Optimization of a Novel Activation-Repolarization Metric to Identify Targets for Catheter Ablation

Fernando Campos1, Michele Orini2, Ben Hanson3, Peter Taggart4, Pier Lambiase5, Bradley Porter1, Christopher Aldo Rinaldi6, Jaswinder Gill1, Martin Bishop7
1School of Biomedical Engineering and Imaging Sciences, King's College London, 2University College London, Department of Mechanical Engineering, 3Department of Mechanical Engineering, University College London, 4The Heart Hospital, University College London, 5Institute of Cardiovascular Science, University College London, 6Department of Cardiology, Guys and St Thomas' NHS Trust, 7King's College London


Abstract

Background: Identification of targets for catheter ablation of arrhythmias remains a significant challenge. We have recently developed a novel substrate mapping procedure, termed the Reentry Vulnerability Index (RVI), which incorporates both activation (AT) and repolarisation (RT) times to identify ablation targets. Despite showing promise in a series of experiments, the approach requires further development to enable its incorporation into a clinical protocol. Objective: To use computer simulations to optimize the RVI procedure for its future usage within the clinic. Methods: A 2D computational model was employed to investigate the behavior of the RVI algorithm under mapping catheters recordings resembling clinical conditions. Conduction block following premature stimulation (Fig. 1A) was induced and mapped in a cardiac tissue model including repolarization heterogeneity reported in infarcted hearts. RVI maps were computed based on the difference between RTs and ATs between suc-cessive pairs of electrodes within a given search radius. A color map is then constructed to highlight small RVI values which identify vulnerable sites for reentry (Fig. 1B). Results: Within 2D sheet models we show that RVI maps computed on sparse recording sites randomly placed on the tissue surface were in good agreement with high resolution maps.

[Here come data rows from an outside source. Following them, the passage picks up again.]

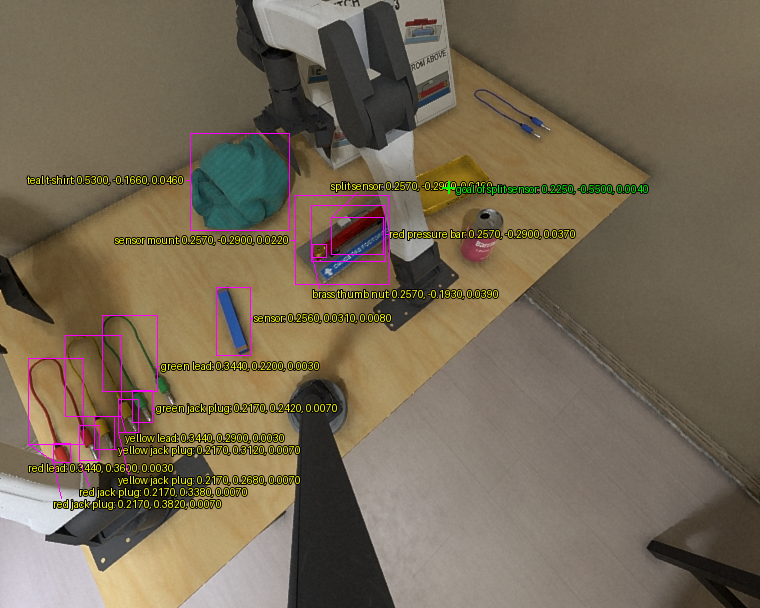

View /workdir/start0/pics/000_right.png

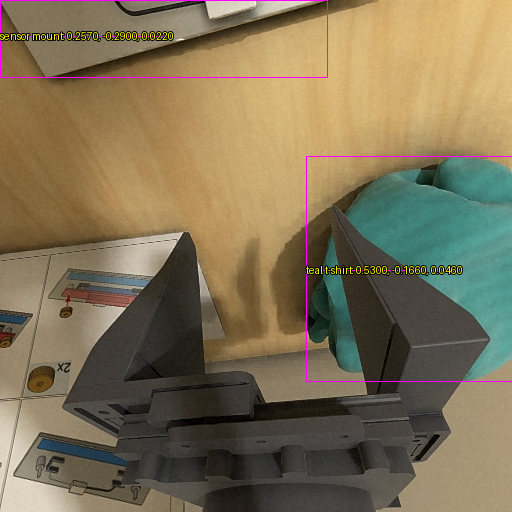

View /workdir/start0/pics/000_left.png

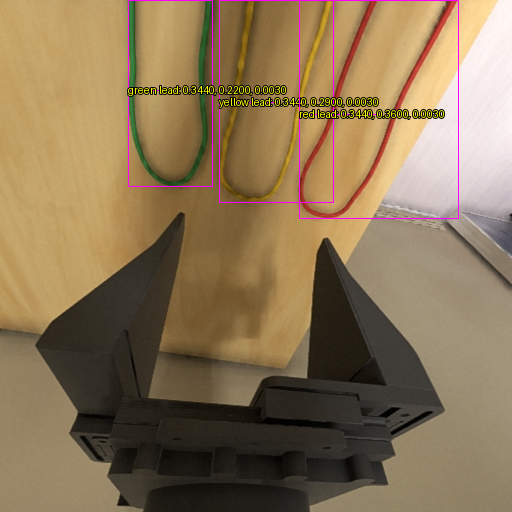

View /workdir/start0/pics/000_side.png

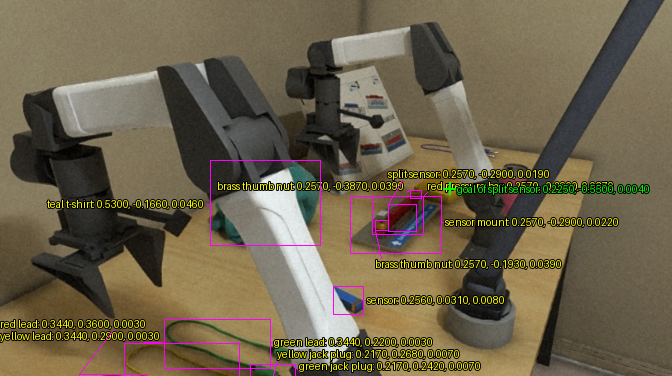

Moreover, RVI maps computed on recording sites resembling a decapolar electrode placed linearly as well as on a fan-like arrangement also captured regions of small RVIs (see Fig. 1C-D). Conclusion: The RVI algorithm performed well under a wide range of clinically-relevant mapping conditions. The RVI metric was capable of indentifying pro-arrhythmic regions which may be used to guide ablation.

Figure 1: Simulation results on a 2D model. A) ATs of a premature stimulation (t = 820 ms) following two paced beats at 2 Hz. B) RVI map computed on the high-density grid. C) and D) RVI maps computed according to different positions of a decapolar electrode.